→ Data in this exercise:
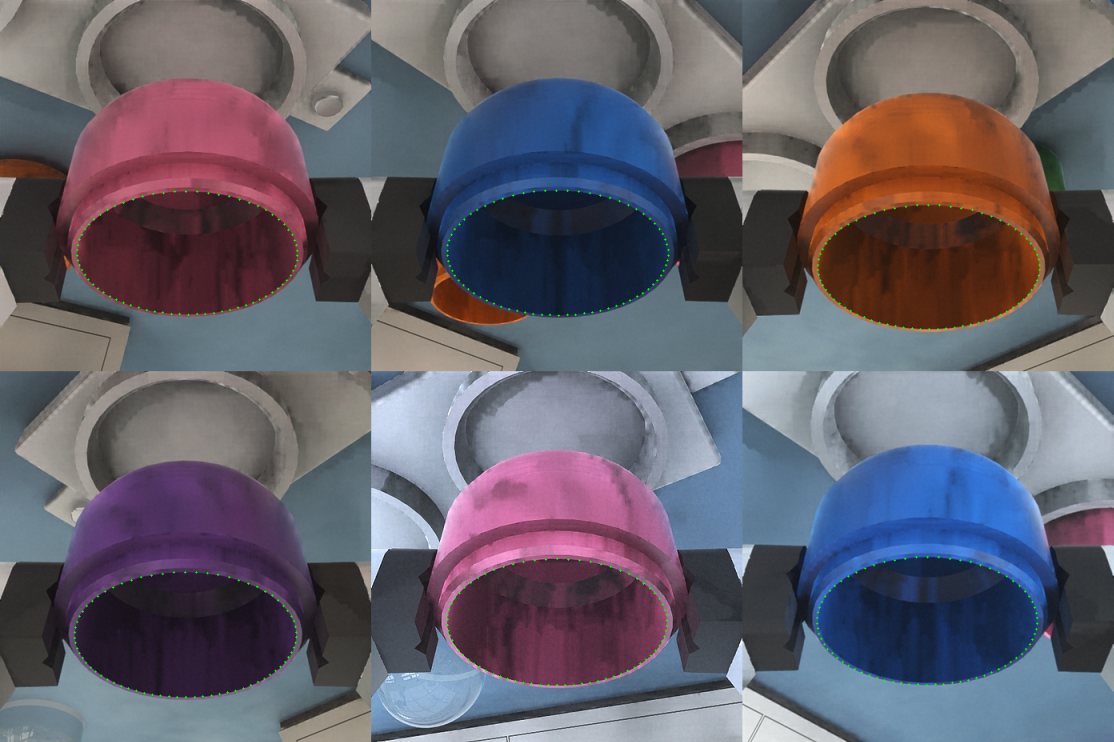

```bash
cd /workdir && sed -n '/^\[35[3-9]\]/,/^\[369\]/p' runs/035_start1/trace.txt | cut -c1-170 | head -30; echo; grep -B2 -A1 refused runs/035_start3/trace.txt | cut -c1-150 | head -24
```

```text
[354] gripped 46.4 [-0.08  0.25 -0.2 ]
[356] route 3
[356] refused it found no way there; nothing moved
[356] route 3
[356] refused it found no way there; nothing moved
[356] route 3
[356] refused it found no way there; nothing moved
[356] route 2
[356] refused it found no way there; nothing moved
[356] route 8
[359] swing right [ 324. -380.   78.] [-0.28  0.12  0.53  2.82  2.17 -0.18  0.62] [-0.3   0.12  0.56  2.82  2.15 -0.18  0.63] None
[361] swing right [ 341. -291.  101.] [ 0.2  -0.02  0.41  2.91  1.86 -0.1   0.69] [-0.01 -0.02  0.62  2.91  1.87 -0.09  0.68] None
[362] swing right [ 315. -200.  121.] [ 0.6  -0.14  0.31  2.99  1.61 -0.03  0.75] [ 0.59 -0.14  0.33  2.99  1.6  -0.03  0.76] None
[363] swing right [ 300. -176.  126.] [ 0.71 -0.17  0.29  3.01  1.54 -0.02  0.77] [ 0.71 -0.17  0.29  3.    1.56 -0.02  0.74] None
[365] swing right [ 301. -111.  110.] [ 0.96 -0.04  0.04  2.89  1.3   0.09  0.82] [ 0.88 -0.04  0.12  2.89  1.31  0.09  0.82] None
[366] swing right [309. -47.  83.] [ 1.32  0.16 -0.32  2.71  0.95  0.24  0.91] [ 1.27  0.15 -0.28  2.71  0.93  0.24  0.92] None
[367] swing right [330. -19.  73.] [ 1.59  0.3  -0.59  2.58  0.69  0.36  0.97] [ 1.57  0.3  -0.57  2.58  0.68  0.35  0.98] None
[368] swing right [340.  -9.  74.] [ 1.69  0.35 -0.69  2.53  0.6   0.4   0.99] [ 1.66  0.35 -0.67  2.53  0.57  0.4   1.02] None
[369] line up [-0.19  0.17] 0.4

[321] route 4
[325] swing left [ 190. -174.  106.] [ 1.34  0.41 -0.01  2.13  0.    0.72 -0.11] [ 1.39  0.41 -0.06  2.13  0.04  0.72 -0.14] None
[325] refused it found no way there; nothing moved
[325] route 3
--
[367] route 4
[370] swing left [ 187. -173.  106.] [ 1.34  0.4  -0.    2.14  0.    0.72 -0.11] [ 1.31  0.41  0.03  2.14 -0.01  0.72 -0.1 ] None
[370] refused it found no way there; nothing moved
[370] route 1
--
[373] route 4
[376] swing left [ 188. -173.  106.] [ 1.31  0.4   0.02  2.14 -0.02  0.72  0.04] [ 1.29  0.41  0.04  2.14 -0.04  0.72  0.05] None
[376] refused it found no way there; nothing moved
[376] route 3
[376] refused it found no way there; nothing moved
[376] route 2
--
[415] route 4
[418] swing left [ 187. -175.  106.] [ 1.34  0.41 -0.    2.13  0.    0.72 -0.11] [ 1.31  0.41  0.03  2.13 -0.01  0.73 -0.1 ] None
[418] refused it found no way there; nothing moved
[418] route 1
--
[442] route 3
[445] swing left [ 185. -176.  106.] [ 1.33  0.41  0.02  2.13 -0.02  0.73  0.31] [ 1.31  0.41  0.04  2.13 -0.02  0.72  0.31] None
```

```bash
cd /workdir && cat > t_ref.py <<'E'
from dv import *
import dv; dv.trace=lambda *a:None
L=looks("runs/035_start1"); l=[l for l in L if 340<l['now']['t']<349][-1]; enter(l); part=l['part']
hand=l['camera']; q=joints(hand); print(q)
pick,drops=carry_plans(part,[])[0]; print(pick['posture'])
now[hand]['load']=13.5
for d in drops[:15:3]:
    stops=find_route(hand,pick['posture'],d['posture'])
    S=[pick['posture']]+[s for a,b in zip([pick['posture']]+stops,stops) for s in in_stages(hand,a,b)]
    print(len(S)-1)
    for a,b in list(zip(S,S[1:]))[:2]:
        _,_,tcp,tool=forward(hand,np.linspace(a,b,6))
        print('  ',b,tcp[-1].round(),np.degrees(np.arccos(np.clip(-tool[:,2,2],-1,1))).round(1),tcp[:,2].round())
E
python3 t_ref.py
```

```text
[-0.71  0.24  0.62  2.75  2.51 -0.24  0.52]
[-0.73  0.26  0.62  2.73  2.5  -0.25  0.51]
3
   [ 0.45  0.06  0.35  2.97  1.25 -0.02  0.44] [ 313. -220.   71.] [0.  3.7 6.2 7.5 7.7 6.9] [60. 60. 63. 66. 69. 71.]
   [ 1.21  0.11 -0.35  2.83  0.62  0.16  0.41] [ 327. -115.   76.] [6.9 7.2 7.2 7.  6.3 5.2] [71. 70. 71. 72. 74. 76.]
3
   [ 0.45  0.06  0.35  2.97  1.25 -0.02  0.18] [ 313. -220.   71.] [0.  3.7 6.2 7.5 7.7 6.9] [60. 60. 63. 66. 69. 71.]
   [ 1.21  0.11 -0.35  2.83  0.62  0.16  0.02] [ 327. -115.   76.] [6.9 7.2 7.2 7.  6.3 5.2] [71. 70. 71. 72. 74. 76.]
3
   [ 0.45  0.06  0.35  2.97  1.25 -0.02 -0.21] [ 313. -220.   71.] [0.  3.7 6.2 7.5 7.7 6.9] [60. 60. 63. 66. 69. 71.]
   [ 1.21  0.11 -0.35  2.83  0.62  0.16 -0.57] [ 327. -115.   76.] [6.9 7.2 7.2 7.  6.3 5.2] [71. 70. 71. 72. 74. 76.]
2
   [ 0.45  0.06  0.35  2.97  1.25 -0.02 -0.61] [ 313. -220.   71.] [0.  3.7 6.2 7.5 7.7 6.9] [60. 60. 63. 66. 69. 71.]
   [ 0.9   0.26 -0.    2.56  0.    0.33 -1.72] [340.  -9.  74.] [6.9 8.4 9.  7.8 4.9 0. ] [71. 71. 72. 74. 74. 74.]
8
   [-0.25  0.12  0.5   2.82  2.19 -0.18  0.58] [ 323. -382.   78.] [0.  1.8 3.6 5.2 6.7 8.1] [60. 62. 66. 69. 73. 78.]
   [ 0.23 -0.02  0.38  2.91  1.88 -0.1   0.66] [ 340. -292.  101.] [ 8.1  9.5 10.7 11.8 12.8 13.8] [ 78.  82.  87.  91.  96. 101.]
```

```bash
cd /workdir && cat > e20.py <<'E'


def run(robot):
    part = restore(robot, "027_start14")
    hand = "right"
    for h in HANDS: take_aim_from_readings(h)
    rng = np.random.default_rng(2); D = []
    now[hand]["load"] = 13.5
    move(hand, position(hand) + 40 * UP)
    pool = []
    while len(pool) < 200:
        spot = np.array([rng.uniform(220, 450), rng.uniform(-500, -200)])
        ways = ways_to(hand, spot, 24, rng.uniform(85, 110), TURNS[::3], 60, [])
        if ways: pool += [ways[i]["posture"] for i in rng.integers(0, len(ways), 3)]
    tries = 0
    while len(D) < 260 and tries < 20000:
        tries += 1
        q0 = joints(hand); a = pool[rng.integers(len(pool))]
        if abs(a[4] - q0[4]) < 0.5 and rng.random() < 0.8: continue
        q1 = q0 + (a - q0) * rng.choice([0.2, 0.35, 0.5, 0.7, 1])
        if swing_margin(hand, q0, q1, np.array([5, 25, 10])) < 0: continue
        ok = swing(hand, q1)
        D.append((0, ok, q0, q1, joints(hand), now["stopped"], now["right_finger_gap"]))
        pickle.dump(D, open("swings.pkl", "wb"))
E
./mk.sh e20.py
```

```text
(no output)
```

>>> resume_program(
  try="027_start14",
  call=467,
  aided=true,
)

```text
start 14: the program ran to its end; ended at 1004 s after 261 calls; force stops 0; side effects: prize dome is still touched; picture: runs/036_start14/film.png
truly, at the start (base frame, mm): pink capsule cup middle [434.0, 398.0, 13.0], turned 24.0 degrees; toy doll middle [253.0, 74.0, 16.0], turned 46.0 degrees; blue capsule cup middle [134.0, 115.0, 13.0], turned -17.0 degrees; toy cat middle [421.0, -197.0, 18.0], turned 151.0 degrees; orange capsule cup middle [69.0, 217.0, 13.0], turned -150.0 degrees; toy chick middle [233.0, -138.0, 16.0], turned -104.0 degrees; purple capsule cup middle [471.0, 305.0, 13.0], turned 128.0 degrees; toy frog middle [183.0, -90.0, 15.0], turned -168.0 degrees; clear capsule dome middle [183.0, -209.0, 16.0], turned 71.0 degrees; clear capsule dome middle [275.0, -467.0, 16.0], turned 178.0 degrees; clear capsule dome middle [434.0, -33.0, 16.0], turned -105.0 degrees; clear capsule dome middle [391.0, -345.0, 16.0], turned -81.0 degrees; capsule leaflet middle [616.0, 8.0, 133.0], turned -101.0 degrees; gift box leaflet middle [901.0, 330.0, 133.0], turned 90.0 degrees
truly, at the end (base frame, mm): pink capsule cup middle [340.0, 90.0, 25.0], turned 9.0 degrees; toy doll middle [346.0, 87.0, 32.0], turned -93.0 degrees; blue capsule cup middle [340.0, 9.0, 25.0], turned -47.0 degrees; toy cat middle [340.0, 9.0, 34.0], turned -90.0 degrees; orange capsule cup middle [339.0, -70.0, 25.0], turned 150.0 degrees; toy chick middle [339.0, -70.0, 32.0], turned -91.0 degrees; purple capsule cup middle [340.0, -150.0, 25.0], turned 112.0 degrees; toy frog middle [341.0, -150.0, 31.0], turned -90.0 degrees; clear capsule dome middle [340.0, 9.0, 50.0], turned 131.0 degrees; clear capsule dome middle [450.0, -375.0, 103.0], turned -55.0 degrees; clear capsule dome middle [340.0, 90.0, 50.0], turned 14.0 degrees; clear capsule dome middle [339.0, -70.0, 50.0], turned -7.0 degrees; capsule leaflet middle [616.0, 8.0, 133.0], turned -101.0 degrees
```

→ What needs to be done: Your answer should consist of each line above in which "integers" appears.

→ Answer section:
        if ways: pool += [ways[i]["posture"] for i in rng.integers(0, len(ways), 3)]
        q0 = joints(hand); a = pool[rng.integers(len(pool))]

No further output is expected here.